The agency's staffing cap was eventually lifted beyond 4000 in 2019 - still well short of the Productivity Commission's expected 10,000-strong workforce - but has been steadily rising since.
Since Labor's election win, staffing levels have surpassed 5000 but labour hire figures remain around a third of the workforce and are still rising.
An agency in need of 'more heart' at the top
One of NDIS Minister Bill Shorten's first moves in government was to boost the number of permanent staff in the agency by an additional 380 roles.
An earlier review handed to the former government revealed the NDIA's funding, and in turn, staffing, was not keeping pace with the skyrocketing size of the scheme.
But Ms Vincent-Pietsch said it was the people who made up the workforce that mattered too.
According to the union, the massive workloads and unreasonable key performance indicators meant it had failed to become a model employer for people with lived experiences.
Unable to keep up with unrealistic expectations, staff with disabilities often burned out quickly or were put on performance management plans, she said.
"Fortunately, the people that are drawn to work in this scheme - they do have deep commitment to the scheme's success and they are prepared to put in above and beyond," she said.
"But they need ... senior management to value their experience."
The former manager, who also has a disability, said little-to-no consideration was given to how his condition affected his work and output.

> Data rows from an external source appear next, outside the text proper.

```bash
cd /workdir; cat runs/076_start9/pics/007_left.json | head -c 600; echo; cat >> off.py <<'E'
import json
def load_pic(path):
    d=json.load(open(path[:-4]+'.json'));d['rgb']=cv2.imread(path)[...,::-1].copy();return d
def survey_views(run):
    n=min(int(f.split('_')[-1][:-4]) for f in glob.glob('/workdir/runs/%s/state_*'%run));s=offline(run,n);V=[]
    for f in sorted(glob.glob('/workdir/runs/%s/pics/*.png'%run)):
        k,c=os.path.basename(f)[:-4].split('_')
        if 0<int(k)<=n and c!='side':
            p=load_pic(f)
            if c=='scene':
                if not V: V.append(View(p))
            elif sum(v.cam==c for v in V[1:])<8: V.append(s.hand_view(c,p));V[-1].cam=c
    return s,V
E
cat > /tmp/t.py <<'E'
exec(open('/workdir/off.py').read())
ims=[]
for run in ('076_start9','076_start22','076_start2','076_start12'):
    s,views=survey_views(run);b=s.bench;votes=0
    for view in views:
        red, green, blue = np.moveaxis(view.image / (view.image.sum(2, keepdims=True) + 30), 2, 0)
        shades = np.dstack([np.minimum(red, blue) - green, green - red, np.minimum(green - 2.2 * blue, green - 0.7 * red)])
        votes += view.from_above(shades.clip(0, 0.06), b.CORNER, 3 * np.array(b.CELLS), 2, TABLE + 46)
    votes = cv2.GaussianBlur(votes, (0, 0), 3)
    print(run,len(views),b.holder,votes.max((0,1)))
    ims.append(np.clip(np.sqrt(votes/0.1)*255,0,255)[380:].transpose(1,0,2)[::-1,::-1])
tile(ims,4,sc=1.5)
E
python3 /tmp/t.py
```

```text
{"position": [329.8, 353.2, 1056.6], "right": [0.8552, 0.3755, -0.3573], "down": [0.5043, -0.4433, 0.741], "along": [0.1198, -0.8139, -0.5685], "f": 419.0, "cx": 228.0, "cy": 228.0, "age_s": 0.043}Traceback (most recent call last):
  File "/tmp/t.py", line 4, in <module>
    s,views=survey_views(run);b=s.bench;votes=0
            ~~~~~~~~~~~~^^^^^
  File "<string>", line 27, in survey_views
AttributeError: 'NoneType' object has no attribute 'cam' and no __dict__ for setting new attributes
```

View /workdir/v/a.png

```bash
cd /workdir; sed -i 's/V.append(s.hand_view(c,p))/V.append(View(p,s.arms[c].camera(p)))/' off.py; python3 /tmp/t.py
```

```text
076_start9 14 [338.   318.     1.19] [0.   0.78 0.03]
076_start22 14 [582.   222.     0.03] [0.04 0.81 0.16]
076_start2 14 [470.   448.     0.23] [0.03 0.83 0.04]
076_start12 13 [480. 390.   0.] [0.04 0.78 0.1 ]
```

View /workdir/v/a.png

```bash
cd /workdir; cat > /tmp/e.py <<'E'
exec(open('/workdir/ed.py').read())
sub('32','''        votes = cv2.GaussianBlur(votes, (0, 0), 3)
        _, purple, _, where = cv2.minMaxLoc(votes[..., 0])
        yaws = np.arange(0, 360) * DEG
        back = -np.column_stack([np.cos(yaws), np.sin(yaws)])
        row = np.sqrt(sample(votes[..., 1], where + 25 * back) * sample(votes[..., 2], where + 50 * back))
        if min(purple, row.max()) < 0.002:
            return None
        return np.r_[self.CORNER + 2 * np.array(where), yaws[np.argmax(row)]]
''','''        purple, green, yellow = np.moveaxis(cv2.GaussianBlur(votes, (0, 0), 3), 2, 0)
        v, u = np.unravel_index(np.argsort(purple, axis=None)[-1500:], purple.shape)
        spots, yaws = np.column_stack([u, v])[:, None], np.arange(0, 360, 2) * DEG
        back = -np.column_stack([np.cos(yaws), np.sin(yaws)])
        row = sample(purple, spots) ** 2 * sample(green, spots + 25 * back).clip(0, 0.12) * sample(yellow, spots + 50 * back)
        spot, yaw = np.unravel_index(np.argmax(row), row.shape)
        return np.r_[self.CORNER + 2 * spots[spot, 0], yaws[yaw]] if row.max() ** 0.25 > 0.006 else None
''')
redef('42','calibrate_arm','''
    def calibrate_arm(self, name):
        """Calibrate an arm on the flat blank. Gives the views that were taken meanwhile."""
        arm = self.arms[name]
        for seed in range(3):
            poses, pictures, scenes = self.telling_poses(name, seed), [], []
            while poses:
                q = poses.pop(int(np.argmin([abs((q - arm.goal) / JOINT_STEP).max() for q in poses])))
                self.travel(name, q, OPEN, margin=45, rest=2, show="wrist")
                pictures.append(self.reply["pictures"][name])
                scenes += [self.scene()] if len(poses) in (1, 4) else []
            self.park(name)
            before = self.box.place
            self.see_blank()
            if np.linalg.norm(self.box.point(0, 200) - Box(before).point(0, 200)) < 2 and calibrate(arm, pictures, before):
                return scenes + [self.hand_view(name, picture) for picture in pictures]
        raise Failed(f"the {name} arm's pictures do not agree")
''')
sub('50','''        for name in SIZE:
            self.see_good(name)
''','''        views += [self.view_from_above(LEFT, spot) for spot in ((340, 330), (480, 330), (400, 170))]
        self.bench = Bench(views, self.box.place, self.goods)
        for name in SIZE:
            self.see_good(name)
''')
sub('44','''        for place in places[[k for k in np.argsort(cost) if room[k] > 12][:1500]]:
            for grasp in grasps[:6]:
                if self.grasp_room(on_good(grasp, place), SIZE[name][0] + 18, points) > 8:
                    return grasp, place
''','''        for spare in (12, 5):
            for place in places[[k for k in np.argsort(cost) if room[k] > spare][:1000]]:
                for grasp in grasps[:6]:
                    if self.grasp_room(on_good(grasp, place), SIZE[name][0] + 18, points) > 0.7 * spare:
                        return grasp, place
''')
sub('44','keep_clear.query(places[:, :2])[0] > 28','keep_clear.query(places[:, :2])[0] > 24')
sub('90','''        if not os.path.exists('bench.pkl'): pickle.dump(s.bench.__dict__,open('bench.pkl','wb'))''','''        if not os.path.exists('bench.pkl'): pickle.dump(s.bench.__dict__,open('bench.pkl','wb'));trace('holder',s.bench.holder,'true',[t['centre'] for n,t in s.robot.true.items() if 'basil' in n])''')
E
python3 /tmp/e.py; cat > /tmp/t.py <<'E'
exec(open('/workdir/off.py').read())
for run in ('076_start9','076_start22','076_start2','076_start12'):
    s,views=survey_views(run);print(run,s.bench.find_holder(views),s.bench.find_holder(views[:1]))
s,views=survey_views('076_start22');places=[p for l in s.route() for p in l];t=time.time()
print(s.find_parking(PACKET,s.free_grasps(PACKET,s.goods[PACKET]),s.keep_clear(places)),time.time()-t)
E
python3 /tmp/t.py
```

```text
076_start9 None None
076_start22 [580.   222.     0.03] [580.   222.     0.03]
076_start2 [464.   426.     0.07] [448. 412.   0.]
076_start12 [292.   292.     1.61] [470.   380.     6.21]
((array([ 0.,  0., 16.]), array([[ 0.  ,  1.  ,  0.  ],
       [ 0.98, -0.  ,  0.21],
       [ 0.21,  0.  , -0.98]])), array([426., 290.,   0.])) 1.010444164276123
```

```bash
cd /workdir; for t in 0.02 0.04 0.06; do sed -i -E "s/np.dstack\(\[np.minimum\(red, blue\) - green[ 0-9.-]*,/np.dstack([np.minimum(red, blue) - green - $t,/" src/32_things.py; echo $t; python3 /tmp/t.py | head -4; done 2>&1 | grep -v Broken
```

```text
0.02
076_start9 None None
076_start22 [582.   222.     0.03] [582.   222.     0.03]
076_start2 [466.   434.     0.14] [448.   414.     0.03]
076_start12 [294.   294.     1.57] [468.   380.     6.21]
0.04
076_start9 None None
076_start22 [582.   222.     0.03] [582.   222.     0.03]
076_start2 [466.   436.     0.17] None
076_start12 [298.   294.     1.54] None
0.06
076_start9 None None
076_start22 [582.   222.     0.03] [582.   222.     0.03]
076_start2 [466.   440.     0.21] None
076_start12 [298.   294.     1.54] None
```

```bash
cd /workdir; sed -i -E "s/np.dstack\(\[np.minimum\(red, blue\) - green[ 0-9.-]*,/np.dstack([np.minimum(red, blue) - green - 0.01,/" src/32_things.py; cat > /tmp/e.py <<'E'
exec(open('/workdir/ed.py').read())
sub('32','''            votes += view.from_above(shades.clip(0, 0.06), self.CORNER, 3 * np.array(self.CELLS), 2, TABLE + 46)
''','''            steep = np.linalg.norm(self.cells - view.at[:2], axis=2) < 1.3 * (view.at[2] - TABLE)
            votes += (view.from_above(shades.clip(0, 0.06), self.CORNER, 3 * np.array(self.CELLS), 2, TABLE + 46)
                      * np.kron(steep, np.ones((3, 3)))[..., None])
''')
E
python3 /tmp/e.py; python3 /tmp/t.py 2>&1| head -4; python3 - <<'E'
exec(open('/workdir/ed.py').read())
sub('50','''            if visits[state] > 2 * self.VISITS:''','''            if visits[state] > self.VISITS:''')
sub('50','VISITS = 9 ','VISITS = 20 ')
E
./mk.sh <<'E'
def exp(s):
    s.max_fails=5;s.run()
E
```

Former minister Linda Reynolds last year said the scheme was too reliant on the "natural empathy" of public servants.
While adequate resourcing is one part of the puzzle, the union thinks empathy is the other missing piece for the troubled agency.
"You need lived experience of disability and empathy at the core of this because we are dealing with some of Australia's most vulnerable and most in need," Ms Vincent-Pietsch said.